Cada um encontra nesse pélago o que lhe falta na vida.
E falam! falam... Todos os sonhadores se põem a falar ao mesmo tempo.
– Para quê então ser homem?
– Ninguém sabe.
– Quem me dera não sentir, andar como anda a essência do tição ardido, perdida no redemoinho eterno, ora na mãe d’água, ora no fundo do mar!
– O que é a Vida?
Os pobres a um canto escutam em silêncio aquelas criaturas nascidas entre pedras e que passaram a vida agarradas a um sonho. E não dizem palavra – porque só eles sabem sofrer.
– Mas então mais vale a morte.
– Pois mais vale.
E não vêm lá no fundo as feições consumidas, os olhos fartos de chorar, as cabeças de mártires e de santos que parecem cavadas na madeira por algum escultor ignorante, mas que as impregnou para sempre duma vida estranha. Alguns são verdadeiros seres de espanto; de outros só se vêm as mãos enormes.

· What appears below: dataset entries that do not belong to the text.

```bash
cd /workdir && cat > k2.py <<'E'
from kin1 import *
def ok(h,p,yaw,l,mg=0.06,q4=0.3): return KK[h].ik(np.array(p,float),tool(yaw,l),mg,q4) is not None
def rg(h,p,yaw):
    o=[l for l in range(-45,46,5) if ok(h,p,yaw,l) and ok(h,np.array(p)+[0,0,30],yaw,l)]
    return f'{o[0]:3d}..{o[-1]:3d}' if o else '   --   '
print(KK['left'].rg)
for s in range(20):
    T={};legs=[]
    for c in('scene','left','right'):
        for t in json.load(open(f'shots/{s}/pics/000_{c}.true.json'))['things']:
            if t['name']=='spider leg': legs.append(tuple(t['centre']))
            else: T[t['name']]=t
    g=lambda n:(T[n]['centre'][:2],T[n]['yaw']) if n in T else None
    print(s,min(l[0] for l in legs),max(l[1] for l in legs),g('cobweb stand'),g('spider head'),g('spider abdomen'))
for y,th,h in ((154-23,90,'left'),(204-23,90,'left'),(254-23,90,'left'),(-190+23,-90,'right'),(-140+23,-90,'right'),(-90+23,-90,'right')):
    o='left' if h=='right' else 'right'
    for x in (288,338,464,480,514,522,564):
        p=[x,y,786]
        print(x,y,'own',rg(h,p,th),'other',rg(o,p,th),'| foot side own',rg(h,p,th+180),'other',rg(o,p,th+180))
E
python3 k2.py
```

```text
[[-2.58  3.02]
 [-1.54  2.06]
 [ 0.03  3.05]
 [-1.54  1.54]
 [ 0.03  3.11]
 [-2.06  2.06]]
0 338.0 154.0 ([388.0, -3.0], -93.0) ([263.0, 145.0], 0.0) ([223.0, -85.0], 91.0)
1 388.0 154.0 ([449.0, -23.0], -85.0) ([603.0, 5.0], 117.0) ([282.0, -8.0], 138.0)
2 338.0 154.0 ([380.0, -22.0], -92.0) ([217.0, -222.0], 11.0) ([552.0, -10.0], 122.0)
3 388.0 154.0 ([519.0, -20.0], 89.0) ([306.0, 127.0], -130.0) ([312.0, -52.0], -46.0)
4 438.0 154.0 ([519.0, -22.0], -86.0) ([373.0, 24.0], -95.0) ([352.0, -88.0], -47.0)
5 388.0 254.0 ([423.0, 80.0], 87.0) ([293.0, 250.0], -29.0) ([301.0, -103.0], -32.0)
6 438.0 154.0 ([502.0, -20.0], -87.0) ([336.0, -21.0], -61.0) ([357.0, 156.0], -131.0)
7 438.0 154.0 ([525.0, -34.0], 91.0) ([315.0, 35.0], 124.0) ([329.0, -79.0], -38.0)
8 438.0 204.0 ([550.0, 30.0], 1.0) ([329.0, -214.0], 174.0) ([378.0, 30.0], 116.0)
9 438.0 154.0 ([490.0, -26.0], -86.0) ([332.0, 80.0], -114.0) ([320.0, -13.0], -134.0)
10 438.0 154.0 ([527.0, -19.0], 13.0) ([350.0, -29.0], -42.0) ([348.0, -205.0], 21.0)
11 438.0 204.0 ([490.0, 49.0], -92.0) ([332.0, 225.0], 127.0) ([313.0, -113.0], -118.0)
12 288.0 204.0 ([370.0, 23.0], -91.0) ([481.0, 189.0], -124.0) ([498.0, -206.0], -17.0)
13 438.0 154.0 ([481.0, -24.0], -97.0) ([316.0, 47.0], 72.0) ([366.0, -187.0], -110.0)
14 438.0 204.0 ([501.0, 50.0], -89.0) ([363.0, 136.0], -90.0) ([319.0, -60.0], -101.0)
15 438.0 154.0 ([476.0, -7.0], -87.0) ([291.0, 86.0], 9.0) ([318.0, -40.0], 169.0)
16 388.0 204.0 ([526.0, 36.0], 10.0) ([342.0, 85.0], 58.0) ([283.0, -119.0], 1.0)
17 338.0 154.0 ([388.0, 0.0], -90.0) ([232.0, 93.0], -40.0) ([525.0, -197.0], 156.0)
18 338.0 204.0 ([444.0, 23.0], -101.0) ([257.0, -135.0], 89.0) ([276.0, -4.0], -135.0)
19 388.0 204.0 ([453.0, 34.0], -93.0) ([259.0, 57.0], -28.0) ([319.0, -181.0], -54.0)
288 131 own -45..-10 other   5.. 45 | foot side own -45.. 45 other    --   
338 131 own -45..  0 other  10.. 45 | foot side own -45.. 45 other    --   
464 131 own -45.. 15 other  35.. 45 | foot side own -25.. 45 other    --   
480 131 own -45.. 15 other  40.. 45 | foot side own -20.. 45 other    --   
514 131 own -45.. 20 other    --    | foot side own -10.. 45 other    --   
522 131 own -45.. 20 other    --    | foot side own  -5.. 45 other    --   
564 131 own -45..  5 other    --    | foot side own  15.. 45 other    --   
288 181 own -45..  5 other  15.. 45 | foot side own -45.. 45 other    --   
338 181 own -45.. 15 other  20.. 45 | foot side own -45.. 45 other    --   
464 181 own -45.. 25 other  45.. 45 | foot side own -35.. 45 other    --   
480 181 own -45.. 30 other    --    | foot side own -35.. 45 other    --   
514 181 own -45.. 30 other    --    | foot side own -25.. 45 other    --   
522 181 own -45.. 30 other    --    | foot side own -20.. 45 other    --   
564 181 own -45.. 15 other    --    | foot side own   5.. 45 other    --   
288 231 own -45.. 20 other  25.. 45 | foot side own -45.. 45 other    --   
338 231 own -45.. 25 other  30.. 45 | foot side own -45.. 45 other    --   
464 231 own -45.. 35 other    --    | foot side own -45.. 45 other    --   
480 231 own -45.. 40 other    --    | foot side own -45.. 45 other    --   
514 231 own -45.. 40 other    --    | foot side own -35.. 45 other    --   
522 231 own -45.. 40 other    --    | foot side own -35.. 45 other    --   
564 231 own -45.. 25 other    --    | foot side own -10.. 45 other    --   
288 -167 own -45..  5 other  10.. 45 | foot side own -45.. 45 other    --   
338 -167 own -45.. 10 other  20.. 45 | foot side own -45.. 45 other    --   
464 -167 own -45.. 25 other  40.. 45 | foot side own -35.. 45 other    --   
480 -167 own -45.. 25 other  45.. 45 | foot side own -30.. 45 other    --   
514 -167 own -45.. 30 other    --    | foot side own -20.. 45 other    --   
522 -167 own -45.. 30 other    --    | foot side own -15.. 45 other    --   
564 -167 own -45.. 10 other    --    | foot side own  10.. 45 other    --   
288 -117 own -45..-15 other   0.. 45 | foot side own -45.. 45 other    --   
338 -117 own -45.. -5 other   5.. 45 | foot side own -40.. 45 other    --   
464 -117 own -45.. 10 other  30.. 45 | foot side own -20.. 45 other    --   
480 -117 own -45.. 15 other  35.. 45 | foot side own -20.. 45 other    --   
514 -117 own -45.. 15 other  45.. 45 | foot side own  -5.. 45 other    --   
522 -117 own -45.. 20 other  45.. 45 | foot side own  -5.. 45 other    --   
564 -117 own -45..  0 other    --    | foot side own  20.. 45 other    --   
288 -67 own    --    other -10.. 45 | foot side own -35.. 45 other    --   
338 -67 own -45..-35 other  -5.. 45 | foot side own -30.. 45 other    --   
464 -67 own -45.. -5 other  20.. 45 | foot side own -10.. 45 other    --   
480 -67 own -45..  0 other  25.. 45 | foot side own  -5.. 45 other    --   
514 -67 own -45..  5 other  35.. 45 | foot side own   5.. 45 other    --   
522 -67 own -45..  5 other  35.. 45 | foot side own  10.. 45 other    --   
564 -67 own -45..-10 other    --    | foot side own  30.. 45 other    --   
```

E a certas fisionomias a luz ilumina-as e a sombra corrói-as como um ácido.
São anónimos. Só eles gastos e mudos mergulham na vida raízes profundas. Os outros dizem palavras, constroem em nuvens – eles edificam. Mas todos perguntavam na mesma ânsia – o que é a Vida?...
Sei lá o que é a Vida? Todos me interrogam e eu debalde me interrogo... Nunca foi só no mundo: fios invisíveis prenderam-me sempre a todos os seres não só pela piedade, não só pela comunhão com os desgraçados, mas por outra coisa maior e mais profunda, por um sentimento de remorso, como se eu tivesse alguma responsabilidade nesta dor e na criação das figuras de desgraça... E tenho medo. Tenho ao mesmo tempo remorso e medo. Nunca entrei numa casa de prostitutas sem pavor. Afigurava-se-me sempre uma cena de outro mundo atroz – e isto é ainda o menos – de outro mundo que eu tivesse engendrado.